How to start playing with Snowplow?

Jiri Stepan
Etnetera Activate
Published in
4 min readMay 28, 2019

There are many ways how you can start with Snowplow. But most of them have quite difficult learning curve. There are just too many options and combinations of Snowplow workers and cloud services available.

First important decision to make is to choose between running Snowplow on the Amazon Web Services (AWS) or Google Cloud Platform (GCP). This choice has many implications, and when you want just explore the platform’s capabilities, you may have no idea, which platform would suit your particular needs in the future. For the real use cases, selecting the right cloud platform is pretty crucial as Snowplow uses it for a lot of tasks, not just as a virtual machine provider.

In GCP environment Snowplow uses Google Pub/Sub for pipelining messages through the whole process and Google Dataflow for enriching and putting the data into the final database. At the end of the process the data typically ends up in BigQuery. The support for GCP is pretty new in the Snowplow ecosystem, it means that many components are not very mature yet.

This is different from the AWS ecosystem, which is supported since the foundation of this solution.
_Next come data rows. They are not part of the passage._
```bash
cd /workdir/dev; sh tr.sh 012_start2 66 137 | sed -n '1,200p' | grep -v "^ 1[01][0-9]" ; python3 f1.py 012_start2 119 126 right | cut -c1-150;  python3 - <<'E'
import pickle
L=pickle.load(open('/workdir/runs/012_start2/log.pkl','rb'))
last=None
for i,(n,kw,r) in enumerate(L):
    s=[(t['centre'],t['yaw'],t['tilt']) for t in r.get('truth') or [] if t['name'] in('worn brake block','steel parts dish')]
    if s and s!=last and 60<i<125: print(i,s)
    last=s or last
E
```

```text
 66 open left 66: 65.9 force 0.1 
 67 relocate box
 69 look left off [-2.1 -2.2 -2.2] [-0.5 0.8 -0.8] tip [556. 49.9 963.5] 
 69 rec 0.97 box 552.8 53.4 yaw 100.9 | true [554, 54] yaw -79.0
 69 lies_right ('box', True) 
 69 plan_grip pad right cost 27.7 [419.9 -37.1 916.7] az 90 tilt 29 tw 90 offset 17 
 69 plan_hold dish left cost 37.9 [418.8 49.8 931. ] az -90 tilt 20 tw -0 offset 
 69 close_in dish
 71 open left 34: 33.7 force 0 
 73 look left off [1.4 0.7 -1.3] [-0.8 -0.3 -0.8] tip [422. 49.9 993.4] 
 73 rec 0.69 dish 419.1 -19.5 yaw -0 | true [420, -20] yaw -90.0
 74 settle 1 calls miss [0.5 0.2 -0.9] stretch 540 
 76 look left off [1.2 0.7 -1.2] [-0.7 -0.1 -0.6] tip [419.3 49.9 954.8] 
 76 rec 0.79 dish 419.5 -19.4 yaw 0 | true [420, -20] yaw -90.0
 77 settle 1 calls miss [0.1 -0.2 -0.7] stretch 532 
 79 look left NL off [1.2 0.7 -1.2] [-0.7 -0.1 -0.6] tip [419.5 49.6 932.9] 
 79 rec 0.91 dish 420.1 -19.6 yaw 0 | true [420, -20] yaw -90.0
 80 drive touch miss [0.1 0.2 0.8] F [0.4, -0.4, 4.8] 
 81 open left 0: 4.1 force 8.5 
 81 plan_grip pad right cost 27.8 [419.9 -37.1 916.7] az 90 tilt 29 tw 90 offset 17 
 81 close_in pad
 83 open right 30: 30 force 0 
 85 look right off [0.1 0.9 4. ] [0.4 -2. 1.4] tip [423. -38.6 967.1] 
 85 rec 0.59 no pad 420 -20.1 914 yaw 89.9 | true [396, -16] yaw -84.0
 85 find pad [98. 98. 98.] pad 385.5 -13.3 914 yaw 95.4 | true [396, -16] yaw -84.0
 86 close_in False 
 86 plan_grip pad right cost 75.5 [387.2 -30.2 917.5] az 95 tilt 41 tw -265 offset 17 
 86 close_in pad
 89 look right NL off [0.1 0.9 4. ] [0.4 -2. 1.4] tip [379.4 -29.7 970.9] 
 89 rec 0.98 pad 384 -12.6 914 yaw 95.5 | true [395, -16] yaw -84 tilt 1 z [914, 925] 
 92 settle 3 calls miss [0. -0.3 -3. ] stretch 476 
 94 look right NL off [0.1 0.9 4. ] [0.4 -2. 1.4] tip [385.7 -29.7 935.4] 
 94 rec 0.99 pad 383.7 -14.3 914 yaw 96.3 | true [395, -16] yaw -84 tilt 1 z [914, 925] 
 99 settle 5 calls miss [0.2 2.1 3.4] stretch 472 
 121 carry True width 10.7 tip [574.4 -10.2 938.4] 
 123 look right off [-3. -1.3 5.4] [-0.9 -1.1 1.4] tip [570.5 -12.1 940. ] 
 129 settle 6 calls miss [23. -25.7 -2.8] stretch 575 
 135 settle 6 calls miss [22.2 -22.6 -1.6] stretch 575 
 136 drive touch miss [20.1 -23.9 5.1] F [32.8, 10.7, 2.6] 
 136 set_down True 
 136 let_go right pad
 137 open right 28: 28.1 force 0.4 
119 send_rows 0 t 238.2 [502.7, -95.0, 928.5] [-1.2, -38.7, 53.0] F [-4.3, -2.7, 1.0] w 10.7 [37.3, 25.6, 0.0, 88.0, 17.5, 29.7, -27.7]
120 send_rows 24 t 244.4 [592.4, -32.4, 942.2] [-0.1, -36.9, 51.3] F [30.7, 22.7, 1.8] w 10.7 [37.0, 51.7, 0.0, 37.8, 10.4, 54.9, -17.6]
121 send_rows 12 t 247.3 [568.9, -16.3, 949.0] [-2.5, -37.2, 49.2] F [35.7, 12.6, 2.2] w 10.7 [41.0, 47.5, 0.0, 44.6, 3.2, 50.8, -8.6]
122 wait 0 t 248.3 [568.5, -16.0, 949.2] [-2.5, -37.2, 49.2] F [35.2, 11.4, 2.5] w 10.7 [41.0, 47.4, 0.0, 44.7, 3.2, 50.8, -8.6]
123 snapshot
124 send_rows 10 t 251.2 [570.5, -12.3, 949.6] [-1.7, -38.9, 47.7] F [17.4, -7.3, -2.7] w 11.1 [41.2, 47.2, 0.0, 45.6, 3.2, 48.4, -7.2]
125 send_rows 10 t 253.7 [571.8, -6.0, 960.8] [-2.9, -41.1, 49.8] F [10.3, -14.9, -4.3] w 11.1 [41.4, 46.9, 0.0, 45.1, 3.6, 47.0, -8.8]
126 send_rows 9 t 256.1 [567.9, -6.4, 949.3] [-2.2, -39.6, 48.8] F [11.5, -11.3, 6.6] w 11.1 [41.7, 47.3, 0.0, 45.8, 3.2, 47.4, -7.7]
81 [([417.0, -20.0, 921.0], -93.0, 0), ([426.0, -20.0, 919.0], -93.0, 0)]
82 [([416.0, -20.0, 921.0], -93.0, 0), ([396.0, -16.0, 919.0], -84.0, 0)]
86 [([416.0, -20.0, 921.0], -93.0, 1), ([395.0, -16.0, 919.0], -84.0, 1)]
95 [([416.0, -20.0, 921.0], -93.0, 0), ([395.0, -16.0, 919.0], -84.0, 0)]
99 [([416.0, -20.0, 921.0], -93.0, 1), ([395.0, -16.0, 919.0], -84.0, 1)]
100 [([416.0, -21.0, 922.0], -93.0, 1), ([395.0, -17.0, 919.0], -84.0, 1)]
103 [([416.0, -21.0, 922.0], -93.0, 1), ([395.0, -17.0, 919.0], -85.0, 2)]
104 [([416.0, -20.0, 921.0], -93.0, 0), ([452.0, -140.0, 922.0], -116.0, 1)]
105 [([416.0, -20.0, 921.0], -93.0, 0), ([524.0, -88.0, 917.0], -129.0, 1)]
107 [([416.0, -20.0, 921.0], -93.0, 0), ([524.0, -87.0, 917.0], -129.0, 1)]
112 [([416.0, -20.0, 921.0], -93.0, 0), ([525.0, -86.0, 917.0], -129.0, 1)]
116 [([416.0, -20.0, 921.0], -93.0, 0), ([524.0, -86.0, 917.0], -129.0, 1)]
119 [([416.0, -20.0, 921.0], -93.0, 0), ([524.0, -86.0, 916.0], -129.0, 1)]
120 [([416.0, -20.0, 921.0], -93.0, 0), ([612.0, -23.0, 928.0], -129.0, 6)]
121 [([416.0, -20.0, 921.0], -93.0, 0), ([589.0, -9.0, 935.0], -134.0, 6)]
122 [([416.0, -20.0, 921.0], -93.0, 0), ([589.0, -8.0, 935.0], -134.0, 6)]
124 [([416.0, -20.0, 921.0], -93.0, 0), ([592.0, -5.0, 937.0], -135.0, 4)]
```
There is S3 for data collection, Elastic Map Reduce for the ETL process and the data will be finally stored in the Redshift database.

Also the final format of the data is different. In Redshift, you will get many connected tables, and you have to deal with DDL for adding new schemas. In BigQuery you get one huge table and adding new schema is automated using BigQuery mutator.

The same situation applies to particular building blocks of the pipeline.

On the top of that, there are configurations and other deployment tasks which require loads of work in the console. You may miss what’s important if you just want to grasp the basic concepts. Remember that you want to start playing with your own data schemas, data enrichments and modelling, not to do the work of Linux Admin.

How to avoid this overhead? Use Snowplow mini!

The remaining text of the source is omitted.